Atravesamos las calles de la plebilla, dirigiéndonos al Jardín del Edén en el Tejado.

—¿Cómo es que conoces a Zeb? —dijo Amanda.

—Oh, ya lo conocía —dijo el chico.

No era hablador. Ni siquiera quería caminar al lado de nosotras: después de una manzana, se quedó un poco atrás.

Llegamos al edificio de los Jardineros y subimos por la salida de incendios. Philo el Niebla y Katuro el Curvatubos estaban allí: nunca dejábamos el edificio vacío, por si acaso los plebiquillos trataban de colarse. Katuro estaba arreglando una de las mangueras; Philo sólo estaba sonriendo.

—¿Quién es éste? —preguntó Katuro cuando vio al chico.

—Zeb nos ha dicho que lo trajéramos aquí —dijo Amanda—. Está buscando a Pilar.
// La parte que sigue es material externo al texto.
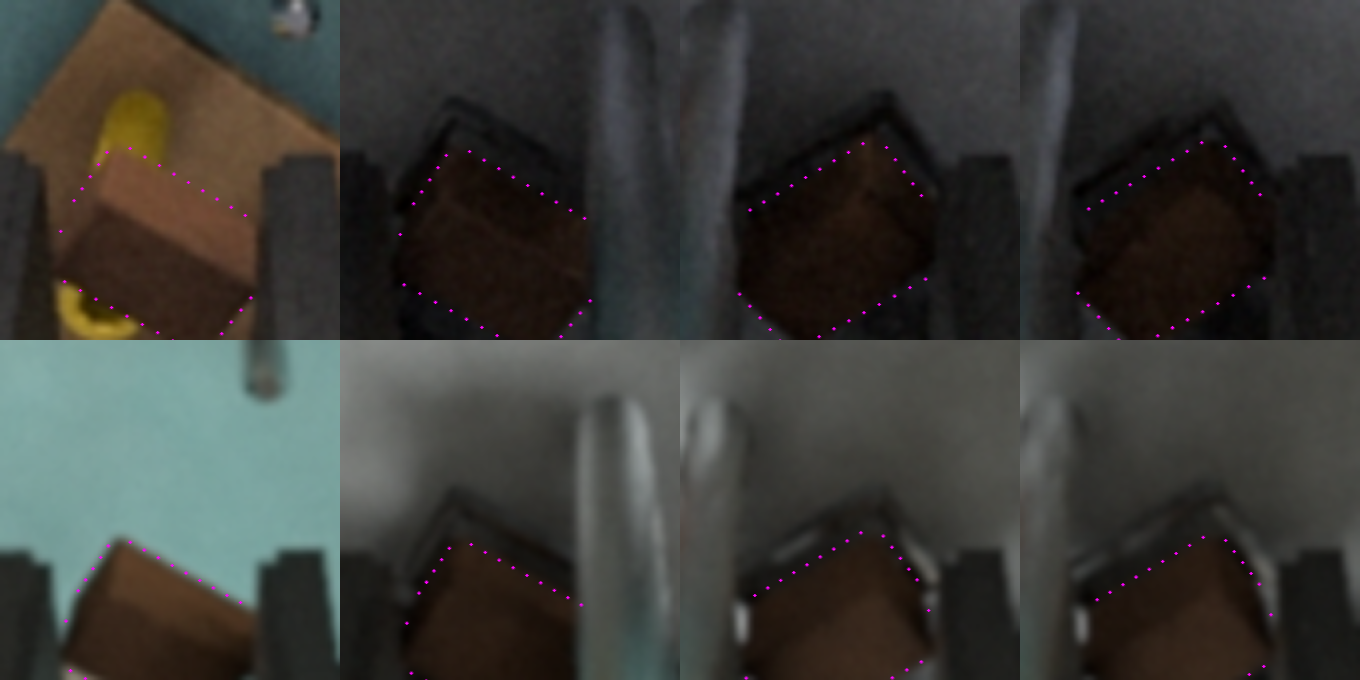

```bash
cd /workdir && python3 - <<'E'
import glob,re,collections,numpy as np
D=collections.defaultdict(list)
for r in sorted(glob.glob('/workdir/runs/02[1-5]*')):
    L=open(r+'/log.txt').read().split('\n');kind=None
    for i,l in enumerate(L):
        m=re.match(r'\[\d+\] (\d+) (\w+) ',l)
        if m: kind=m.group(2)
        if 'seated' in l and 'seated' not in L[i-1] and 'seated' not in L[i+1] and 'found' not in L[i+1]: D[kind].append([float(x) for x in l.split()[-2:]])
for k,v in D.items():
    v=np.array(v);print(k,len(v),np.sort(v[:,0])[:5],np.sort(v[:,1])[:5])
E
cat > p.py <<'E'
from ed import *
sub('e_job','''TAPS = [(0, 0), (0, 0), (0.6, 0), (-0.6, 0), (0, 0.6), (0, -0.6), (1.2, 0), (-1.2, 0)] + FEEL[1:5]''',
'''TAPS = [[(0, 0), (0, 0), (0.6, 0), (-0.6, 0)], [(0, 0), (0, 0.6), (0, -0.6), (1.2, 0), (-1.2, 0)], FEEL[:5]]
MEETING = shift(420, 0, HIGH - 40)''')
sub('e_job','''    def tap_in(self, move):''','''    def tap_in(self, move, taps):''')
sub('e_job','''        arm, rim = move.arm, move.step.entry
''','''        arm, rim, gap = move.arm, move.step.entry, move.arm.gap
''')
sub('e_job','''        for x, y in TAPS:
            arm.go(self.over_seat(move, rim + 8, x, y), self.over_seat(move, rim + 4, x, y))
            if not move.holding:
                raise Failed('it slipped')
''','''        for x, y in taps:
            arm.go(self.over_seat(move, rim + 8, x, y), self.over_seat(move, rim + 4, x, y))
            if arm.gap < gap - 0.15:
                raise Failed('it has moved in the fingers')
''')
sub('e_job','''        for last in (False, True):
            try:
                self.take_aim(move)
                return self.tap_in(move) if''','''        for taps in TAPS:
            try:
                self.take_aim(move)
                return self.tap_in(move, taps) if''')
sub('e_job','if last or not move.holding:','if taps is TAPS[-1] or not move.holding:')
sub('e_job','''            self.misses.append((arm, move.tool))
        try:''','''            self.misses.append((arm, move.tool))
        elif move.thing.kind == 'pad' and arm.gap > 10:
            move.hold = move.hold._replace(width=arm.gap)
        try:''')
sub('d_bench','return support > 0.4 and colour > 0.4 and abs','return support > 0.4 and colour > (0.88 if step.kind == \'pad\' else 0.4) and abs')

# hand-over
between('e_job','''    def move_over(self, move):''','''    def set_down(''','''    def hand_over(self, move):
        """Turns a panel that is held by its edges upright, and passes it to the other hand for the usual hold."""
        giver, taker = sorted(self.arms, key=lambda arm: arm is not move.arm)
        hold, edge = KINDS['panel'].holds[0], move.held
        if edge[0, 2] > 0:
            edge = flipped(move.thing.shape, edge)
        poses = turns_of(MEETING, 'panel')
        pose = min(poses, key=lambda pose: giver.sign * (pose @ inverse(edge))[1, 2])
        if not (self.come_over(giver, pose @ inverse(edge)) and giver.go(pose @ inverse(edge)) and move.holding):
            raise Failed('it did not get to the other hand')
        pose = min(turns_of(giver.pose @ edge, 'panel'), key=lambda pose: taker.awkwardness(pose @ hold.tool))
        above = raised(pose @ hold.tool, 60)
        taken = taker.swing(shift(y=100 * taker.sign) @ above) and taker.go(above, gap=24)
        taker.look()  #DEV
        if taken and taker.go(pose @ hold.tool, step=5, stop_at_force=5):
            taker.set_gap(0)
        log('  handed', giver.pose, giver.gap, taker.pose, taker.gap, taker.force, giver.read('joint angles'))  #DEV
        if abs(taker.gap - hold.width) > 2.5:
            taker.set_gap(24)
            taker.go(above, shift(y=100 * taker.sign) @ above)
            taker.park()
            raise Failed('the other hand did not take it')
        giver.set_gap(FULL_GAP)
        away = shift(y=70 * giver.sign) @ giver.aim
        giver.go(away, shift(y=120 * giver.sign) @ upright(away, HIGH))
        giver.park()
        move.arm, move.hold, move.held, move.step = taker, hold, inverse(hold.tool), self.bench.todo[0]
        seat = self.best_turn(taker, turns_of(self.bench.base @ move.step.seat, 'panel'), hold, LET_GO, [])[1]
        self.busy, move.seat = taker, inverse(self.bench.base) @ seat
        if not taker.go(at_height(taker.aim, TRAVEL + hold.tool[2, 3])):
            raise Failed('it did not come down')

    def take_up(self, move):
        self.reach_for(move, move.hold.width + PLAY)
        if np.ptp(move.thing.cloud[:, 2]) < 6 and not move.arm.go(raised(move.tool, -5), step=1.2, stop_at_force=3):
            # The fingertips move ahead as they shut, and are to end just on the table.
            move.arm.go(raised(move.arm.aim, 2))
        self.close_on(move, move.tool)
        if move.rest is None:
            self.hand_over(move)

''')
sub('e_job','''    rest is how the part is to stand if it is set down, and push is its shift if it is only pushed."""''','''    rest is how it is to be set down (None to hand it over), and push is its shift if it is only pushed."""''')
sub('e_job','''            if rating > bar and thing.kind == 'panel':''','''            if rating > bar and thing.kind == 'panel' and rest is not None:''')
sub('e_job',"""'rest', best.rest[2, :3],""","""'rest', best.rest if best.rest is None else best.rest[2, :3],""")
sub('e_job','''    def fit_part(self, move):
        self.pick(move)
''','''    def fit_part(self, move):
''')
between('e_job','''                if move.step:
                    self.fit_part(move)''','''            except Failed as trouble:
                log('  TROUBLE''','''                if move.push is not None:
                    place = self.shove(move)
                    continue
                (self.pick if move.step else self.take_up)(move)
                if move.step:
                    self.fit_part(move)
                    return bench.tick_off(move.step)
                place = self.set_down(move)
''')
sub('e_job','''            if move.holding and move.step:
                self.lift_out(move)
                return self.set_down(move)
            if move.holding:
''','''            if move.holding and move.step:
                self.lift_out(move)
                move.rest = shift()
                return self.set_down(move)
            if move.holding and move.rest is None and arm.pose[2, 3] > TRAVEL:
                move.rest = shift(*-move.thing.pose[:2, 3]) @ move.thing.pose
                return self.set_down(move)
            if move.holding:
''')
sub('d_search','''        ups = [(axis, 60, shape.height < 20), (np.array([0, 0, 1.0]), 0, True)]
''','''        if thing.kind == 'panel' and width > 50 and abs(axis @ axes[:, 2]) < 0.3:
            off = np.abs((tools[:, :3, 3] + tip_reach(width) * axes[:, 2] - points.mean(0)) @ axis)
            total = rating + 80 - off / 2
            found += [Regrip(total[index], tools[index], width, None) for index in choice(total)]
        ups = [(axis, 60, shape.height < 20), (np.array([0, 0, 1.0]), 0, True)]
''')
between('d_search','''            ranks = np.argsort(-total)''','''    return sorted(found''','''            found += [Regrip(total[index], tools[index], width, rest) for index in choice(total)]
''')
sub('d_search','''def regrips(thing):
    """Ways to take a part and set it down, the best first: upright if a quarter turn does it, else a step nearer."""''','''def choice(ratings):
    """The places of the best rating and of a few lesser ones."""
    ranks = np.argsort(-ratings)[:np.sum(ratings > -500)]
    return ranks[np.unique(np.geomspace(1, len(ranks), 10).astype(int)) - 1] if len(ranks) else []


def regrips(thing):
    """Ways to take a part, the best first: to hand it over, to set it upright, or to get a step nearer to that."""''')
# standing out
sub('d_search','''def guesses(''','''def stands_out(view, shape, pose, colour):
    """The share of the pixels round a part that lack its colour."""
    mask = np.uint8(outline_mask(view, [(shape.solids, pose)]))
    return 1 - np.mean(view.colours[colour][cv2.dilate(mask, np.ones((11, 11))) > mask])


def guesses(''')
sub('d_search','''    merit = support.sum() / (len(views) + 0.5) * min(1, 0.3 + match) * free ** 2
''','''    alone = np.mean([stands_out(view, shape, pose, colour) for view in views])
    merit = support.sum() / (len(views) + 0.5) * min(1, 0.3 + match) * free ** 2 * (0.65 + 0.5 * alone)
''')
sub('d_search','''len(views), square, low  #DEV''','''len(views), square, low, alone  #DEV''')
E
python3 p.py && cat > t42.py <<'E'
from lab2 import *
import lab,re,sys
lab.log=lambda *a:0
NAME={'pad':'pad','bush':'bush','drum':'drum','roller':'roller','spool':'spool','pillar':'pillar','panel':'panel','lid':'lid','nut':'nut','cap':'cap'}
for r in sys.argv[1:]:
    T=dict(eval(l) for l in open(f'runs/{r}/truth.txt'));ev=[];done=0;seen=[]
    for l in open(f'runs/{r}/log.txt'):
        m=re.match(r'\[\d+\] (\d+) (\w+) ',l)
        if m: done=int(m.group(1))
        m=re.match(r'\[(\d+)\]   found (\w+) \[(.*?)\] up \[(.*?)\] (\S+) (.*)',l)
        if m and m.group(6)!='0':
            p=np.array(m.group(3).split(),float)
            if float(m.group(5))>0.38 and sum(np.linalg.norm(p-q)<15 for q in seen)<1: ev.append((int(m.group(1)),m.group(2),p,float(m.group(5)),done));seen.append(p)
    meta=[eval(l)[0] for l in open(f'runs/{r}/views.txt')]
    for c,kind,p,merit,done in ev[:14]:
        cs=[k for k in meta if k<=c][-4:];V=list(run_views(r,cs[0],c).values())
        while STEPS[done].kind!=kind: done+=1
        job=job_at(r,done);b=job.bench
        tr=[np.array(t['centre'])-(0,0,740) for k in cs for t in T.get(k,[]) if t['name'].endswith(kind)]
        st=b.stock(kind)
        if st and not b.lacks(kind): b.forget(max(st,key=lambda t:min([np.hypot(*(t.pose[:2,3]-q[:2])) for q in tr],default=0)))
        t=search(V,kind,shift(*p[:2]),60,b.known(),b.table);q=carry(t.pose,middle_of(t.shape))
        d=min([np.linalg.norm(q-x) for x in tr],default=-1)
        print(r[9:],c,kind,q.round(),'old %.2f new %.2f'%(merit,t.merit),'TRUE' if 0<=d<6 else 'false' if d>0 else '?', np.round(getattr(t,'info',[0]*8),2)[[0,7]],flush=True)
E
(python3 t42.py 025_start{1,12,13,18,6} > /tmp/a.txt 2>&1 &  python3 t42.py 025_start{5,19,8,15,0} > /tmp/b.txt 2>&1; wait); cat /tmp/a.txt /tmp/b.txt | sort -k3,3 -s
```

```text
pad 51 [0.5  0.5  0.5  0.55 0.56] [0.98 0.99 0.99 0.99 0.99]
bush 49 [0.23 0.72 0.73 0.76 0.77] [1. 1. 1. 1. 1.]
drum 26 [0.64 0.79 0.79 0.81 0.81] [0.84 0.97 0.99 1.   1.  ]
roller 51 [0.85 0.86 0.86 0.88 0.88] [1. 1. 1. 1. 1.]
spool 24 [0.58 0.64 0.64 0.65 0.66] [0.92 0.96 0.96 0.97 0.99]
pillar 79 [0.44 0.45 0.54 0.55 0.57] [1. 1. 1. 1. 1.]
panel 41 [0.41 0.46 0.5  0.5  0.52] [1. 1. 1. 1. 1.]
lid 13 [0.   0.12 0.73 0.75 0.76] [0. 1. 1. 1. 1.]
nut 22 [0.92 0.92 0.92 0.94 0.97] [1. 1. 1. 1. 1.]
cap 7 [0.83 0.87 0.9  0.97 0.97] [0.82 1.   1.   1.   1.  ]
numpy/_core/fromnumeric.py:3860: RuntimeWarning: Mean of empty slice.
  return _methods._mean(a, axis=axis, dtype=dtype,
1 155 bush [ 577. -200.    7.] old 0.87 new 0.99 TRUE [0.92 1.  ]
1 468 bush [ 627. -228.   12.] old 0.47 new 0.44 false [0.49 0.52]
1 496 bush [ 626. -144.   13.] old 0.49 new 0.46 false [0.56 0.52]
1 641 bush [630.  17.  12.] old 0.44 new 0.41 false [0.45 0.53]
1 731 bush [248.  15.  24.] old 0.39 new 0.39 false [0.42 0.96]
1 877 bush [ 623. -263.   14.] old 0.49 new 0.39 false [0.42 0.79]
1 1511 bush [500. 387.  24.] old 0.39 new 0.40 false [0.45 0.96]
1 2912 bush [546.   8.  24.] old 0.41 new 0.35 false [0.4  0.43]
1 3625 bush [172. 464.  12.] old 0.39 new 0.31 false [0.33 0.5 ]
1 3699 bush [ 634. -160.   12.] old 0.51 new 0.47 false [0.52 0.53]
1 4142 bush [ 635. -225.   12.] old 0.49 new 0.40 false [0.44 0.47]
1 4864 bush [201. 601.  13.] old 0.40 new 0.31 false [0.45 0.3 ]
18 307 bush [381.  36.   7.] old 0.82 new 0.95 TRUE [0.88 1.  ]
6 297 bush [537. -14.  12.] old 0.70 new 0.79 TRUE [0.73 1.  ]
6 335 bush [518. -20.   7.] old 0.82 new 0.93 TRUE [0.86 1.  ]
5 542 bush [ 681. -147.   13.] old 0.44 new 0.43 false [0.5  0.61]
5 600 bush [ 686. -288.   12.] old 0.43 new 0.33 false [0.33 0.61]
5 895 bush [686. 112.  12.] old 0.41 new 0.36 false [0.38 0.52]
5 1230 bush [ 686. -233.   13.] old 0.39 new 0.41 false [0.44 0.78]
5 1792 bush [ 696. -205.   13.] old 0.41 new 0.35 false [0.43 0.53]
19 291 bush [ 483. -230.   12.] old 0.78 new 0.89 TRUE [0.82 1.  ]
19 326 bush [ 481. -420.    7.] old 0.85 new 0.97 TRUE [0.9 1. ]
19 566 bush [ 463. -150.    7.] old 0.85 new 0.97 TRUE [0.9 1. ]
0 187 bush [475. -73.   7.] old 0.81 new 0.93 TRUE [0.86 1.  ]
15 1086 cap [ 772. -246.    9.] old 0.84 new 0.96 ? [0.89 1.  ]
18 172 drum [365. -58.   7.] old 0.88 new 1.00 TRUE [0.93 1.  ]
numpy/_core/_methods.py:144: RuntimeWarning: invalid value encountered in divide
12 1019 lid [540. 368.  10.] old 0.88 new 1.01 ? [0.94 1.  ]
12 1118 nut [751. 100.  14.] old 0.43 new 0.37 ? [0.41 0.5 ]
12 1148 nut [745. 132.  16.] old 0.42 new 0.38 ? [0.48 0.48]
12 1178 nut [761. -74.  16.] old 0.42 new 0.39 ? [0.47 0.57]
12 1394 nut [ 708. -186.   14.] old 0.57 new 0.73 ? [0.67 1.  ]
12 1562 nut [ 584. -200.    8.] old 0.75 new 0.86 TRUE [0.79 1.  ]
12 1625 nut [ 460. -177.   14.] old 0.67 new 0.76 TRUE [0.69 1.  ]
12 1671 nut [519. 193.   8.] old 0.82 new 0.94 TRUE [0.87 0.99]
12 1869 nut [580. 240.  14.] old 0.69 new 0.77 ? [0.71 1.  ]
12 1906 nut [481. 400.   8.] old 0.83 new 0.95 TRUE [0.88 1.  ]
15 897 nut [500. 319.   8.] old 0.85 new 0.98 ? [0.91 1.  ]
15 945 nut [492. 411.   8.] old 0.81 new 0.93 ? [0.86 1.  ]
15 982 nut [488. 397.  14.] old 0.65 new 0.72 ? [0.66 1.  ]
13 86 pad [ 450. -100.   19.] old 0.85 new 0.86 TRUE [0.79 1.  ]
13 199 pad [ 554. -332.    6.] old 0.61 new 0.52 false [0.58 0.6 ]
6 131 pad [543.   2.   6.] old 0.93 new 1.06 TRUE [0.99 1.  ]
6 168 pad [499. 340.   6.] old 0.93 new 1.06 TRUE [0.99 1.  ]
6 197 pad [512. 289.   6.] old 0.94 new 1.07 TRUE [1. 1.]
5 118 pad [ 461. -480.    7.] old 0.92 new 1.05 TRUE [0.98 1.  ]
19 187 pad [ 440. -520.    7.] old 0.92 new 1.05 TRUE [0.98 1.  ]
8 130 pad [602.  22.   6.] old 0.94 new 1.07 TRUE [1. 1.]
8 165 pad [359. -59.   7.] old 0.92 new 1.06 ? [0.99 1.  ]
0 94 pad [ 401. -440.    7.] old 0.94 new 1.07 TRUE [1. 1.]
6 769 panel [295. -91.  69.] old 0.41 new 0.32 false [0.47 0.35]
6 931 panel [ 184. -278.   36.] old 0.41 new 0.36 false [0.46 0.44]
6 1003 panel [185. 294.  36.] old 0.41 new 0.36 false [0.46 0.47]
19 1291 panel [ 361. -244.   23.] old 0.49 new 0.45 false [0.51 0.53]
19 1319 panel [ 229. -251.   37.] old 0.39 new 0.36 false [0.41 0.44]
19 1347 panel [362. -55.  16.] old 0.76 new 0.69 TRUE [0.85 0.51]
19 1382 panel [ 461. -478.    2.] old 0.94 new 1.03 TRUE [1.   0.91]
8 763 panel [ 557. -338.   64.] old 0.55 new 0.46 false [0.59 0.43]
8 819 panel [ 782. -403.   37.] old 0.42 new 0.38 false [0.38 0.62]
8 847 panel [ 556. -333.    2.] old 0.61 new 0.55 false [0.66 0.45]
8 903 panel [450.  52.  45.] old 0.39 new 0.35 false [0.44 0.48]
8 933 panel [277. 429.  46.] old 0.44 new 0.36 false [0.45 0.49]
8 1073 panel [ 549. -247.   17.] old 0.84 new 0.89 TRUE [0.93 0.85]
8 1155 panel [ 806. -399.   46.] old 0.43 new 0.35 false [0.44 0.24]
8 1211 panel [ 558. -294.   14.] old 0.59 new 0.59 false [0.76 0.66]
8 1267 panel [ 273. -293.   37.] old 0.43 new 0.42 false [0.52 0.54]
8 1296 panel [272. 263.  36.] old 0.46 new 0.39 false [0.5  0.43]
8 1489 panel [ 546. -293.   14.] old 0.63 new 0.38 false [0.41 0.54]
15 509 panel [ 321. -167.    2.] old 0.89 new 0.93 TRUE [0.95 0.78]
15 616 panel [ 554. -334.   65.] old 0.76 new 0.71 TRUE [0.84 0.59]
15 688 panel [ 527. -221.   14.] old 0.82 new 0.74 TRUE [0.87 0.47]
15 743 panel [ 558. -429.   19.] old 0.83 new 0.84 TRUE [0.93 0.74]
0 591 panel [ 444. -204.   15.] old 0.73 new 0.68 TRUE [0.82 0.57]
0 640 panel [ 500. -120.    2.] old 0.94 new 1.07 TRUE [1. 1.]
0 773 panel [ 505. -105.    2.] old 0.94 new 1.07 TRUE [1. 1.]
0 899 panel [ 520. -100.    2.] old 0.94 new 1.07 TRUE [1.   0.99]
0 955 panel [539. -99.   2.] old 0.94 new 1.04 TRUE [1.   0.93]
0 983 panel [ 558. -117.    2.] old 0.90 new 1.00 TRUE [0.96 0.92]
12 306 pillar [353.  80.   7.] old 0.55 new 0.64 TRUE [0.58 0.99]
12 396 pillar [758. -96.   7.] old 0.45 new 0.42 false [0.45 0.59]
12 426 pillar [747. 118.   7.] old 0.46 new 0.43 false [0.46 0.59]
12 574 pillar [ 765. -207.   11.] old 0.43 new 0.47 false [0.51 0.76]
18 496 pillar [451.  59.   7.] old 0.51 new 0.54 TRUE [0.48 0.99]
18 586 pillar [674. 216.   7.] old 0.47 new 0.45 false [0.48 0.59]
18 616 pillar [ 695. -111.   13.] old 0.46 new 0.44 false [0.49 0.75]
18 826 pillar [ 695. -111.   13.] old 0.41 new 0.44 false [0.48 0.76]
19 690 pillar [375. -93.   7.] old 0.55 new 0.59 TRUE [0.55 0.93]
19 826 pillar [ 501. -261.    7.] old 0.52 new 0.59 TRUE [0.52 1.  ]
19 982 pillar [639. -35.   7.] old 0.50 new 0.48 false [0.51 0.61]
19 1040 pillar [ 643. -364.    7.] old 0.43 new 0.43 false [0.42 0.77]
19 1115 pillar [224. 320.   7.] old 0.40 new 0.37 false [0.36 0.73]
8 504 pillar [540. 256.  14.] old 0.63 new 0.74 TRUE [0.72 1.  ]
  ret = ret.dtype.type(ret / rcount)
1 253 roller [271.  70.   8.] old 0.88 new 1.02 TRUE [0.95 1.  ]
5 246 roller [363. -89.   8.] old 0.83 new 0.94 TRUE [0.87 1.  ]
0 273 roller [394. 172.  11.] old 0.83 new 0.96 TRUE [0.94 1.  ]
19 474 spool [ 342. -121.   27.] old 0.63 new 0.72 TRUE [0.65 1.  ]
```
Katuro señaló con la cabeza por encima del hombro.

—En del Barbecho.

Pilar estaba tumbada en una hamaca con el tablero de ajedrez a su lado. Todas las piezas estaban colocadas: no había jugado. No tenía buen aspecto: estaba un poco hundida. Estaba con los ojos cerrados, pero los abrió cuando nos oyó llegar.

—Bienvenido, querido Glenn —dijo, como si lo estuviera esperando—. Espero que no hayas tenido ningún problema.

—Ningún problema —dijo el chico. Sacó el tarro—. No está bien —añadió.

—Todo está bien —dijo Pilar—. En la imagen global. Amanda, Ren, ¿me traeríais un vaso de agua?

—Lo iré a buscar —dije.

—Id las dos —dijo Pilar—. Por favor.

No nos quería allí. Dejamos del Barbecho lo más lentamente que pudimos. Ojalá hubiera podido oír lo que estaban diciendo: no era sobre la miel. El aspecto de Pilar me estaba asustando.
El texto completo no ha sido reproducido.